Tra le accuse mosse nei suoi confronti dalla procura della Repubblica vi è anche quella relativa ad alcune richieste da lei avanzate in merito al caso Savamala. Cosa si cela dietro a questa denuncia, l’incomprensione del ruolo del Commissario, il tentativo di mettere un freno alle domande su questa delicata vicenda o qualcos’altro?

Non mi piace speculare, ma quel che è certo è che dietro a questa accusa possono celarsi varie cose spiacevoli, comprese quelle da lei menzionate. Qualunque sia la ragione, si tratta di un caso che ha assunto tratti caricaturali, ed è per questo che l’ho definito pubblicamente come un ossimoro, un’assurdità giuridica.
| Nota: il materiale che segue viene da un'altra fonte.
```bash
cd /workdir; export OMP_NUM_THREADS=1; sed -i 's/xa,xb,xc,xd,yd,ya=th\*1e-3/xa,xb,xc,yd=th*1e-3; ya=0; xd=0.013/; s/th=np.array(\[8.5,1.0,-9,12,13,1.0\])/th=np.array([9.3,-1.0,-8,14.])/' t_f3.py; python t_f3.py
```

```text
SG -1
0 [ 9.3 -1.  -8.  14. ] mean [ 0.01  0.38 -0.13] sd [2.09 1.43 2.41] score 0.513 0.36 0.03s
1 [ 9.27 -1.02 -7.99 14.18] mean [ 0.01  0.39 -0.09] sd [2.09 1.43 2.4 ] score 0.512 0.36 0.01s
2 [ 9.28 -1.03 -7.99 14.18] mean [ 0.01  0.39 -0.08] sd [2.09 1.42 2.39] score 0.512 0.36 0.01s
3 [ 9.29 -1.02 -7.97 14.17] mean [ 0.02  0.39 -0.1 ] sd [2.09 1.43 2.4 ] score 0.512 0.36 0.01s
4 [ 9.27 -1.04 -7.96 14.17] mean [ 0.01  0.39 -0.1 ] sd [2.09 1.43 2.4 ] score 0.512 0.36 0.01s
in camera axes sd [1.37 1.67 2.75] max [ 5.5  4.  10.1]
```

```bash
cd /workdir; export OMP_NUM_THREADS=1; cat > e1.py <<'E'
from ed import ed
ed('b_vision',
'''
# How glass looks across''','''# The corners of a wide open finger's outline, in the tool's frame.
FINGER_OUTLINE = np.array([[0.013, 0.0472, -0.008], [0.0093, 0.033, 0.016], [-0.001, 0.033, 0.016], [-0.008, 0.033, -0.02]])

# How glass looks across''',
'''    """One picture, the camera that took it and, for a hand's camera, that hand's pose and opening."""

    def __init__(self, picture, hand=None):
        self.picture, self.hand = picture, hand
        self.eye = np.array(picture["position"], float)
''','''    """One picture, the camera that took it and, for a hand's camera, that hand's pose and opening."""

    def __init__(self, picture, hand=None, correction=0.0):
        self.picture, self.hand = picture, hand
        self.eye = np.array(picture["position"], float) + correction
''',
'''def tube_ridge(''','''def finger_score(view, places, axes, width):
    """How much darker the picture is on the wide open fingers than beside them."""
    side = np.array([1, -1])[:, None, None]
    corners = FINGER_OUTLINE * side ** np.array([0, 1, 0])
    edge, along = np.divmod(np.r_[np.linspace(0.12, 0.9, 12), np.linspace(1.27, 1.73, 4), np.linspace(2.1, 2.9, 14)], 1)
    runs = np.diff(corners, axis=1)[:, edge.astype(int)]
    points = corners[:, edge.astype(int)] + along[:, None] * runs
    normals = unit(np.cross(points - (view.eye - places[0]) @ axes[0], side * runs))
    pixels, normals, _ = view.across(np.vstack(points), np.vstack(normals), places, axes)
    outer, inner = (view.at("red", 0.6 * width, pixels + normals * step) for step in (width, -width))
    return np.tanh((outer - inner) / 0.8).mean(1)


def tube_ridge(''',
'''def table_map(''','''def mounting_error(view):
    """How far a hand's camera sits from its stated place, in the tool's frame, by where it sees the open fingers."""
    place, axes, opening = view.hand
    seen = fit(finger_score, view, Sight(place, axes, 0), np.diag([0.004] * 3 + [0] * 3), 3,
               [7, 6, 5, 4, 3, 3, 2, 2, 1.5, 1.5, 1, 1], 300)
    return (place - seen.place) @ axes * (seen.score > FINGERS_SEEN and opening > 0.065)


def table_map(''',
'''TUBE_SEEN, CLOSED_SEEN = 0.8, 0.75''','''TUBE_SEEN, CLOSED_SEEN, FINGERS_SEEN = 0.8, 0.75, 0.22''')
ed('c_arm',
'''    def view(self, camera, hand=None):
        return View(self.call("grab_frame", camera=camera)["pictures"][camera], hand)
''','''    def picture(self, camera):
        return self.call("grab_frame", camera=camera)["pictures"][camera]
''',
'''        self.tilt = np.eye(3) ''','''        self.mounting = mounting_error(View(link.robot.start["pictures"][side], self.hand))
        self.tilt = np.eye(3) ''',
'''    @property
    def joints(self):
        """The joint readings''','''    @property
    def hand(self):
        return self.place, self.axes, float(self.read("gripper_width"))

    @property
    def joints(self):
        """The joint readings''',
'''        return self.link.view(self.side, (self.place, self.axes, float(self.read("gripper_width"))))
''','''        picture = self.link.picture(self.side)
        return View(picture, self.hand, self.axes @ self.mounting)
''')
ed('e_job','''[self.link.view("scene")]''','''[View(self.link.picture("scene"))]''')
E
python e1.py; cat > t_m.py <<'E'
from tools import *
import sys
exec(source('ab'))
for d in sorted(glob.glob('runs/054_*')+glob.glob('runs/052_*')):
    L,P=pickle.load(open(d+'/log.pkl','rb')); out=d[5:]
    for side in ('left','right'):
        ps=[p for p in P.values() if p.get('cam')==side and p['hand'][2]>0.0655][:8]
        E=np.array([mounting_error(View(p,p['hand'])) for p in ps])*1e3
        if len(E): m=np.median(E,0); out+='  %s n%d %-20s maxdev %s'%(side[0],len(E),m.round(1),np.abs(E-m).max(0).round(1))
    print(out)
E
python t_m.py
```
Questa accusa riguardo al caso Savamala che la procura ha mosso nei miei confronti concerne la presunta “violazione di legge ai danni dell’interesse pubblico”. La norma presumibilmente violata è una disposizione del tutto anacronistica, contenuta nella legge sulle procure, sul “segreto professionale”, la quale ha perso la sua forza normativa in virtù della nuova legge sulla privacy, che costituisce una lex posteriori specialis e nella quale non vi è alcuna menzione del “segreto professionale”.

Un altro dato di fatto inconfutabile, e ugualmente importante, è che l’accusa nei miei confronti è stata mossa quando non solo il curriculum vitae del procuratore incaricato del caso Savamala, che è stato oggetto del mio provvedimento, ma anche quelli di molti altri sostituti procuratori della Repubblica erano consultabili sul sito del Consiglio nazionale dei procuratori ormai da mesi. Il Consiglio nazionale dei procuratori è presieduto dal procuratore generale della Repubblica, che presiede anche l’ufficio del pubblico ministero. Il fatto che un provvedimento del Commissario per le informazioni di interesse pubblico con il quale si dispone che il curriculum vitae di un procuratore venga reso pubblico sia definito come “violazione di legge ai danni dell’interesse pubblico”, mentre al contempo i curriculum vitae dei procuratori vengono regolarmente pubblicati sui siti web istituzionali, non può che essere qualificato come un’assurdità, un ossimoro giuridico.

Situazioni di questo genere, in cui un Commissario per le informazioni di interesse pubblico si trova costretto a confrontarsi con le accuse della procura, avvengono anche in altri paesi dove è presente questa istituzione?

In alcuni paesi sì, così come avvengono alcune altre situazioni conflittuali che fanno parte della mia esperienza. Tuttavia, penso che i miei colleghi di altri paesi non siano costretti ad affrontare campagne diffamatorie, che spesso implicano insulti, volgarità e minacce molto pesanti, condotte da alcuni media o attraverso gruppi di cosiddetti “bot” che agiscono sui social network. Questa mi pare sia una nostra triste peculiarità, che ha ormai assunto dimensioni incredibili.

L’attuale quadro normativo consente un maggiore rafforzamento della figura del Commissario rispetto agli organi dello stato e ai centri di potere politico ed economico? C’è bisogno di cambiarlo in alcuni punti?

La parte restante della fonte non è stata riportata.